At Astellas, experience is coupled energised with a relentless challenger spirit.

We are unusual in our ability to combine the experience, expertise and resources of an established company with the agility, flexibility and tenacity of a start-up. Relentless curiosity and a hunger for discovery flows throughout our entire organisation.

We harness the latest technology and insights from big data with our research expertise to create powerful solutions that could transform the way doctors and nurses treat and care for their patients. We are accelerating product development, driving operational efficiencies and gaining a better understanding of the needs of patients and their healthcare providers.

We partner and collaborate with academic research institutes and biotechnology companies who share our passion for bringing breakthrough discoveries to patients.

About This Job

The Associate Director provides leadership and strategic direction to the Pharmacovigilance Quality Assurance (PV QA) Team which is responsible for QA oversight of Pharmacovigilance activities to ensure compliance with (inter)national regulatory requirements for Good Pharmacovigilance Practice (GPVP). This position will collaborate closely with Clinical & Research Quality Assurance (CRQA) peers and teams in other Astellas regions to provide comprehensive quality oversight and quality assurance for Astellas Pharmacovigilance activities.

• Contributes to the design and strategic direction of the PV QA oversight and support to the Astellas organization in collaboration with the CRQA Leadership Team and stakeholders locally, regionally and globally. Directs the development of this approach and its implementation to ensure an effective audit program which complies with regulatory requirements and stakeholder expectations is developed and executed.
• Anticipates and proactively responds to trends and/or shifts in the external Pharmacovigilance environment (e.g., Regulatory Agency, regulations, industry standards, customers) by assessing impact and ensuring robust Quality Systems meet these external requirements, trends and expectations.
• Manages and directs the PVQA staff as assigned. Provides leadership, development, mentoring and support for direct reports as well as ongoing resource assessment. Responsible and accountable for the PV QA staff recruitment, development and performance management.
• Develops, manages and allocates resources for execution of the PV audit schedule for license partners, internal audits, vendors, etc. in conjunction with CRQA colleagues and stakeholders to ensure an effective audit program which complies with regulatory requirements and stakeholder expectations.
• As assigned, act as Primary Inspection Administrator for the facilitation and management of regulatory agency inspections and customer/license partner audits. This includes management of preparation activities through response development and follow-up of commitments
• Provides leadership and guidance to the functional groups for significant issue management (deviation/CAPA). Ensures appropriate implementation of corrective actions and quality system improvements. Leads an effective escalation process for management of deviations, analysis of risk and measuring effectiveness.
• Drives new ideas and innovation to promote process improvement and risk mitigation to support Pharmacovigilance and overall Astellas’ Quality Systems. Develops short and long-term risk based quality strategies in support of PV activities, and drives their implementation locally and globally as appropriate. Provides guidance, expertise and support to local and global PV project teams to ensure GPVP regulatory requirements are met.
• Manage audit and inspection information in Trackwise and/or other electronic systems for reporting and metrics.
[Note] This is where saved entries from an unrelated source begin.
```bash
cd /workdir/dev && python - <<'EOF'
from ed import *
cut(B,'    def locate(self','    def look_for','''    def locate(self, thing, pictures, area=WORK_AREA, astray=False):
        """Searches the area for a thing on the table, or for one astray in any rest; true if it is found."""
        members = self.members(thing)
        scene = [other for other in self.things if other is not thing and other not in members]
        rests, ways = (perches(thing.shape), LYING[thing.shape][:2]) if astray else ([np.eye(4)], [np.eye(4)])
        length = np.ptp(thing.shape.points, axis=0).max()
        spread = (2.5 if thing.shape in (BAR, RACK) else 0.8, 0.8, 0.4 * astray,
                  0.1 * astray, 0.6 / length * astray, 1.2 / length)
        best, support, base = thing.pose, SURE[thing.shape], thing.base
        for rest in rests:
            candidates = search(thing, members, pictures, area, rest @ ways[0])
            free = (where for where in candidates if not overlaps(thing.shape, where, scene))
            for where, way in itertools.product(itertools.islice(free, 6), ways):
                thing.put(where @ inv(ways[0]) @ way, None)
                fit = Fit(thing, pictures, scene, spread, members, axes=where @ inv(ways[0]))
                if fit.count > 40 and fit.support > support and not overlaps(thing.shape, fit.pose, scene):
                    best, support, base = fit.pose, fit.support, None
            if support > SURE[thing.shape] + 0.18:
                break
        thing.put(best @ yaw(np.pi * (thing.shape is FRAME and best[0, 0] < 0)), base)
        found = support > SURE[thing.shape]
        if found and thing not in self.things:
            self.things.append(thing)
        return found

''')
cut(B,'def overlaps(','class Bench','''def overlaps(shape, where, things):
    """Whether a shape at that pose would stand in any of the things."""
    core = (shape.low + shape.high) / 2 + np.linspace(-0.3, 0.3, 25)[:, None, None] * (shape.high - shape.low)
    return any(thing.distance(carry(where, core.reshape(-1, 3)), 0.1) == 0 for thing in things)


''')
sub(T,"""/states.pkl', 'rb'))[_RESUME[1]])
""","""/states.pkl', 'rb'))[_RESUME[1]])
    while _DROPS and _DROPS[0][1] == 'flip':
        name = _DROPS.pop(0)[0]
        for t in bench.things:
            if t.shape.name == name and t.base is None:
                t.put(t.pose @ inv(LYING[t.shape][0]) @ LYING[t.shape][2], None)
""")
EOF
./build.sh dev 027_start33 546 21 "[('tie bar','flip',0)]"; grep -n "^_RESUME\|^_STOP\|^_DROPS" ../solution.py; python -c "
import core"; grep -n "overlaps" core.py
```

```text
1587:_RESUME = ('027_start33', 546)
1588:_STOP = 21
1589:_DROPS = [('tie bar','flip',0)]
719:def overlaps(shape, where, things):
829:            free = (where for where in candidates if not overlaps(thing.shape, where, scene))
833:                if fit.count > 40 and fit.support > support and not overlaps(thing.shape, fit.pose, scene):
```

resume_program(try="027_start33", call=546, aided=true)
Essential Knowledge & Experience

• One to three years’ experience in managing direct reports or contractors in a quality function.
• Experience in managing a Quality System within a GxP environment. Comprehensive knowledge of GxP and other regulations and understanding of global quality standards relating to product development, submission and/or commercialization.
• Comprehensive knowledge of GPVP and other regulations for pharmaceuticals and biologics and understanding of global quality standards and regulatory authority inspection trends relating to product development and submission, as well as commercialization. Demonstrated ability to establish local and regional Quality policies and to influence the development and implementation of global Quality policies in support of the quality system.
• Excellent interpersonal, communication and presentation skills
• Strong organization skills
• Ability to initiate, build and maintain strong cross-functional and cross-divisional business relationships and positively influence key, strategic position holders across locations and functions.
• Influencing skills with a demonstrated ability to lead projects, initiatives, and programs across multiple departments, regions and business units within Astellas and with external stakeholders.
• Demonstrated ability to solicit input and liaise with stakeholders to prioritize and set strategic direction for change.

Preferred Knowledge & Experience

• Advanced degree is preferred.
• Quality assurance / auditing certification or credentials through recognized quality standards organization is preferred.

Educations/Qualifications

• Bachelor’s degree with 10+ years of industry experience, 5-7 years of QA experience

We are an equal opportunity employer and all qualified applicants will receive consideration for employment without regard to race, colour, religion, sex, national origin, disability status, protected veteran status, or any other characteristic protected by law.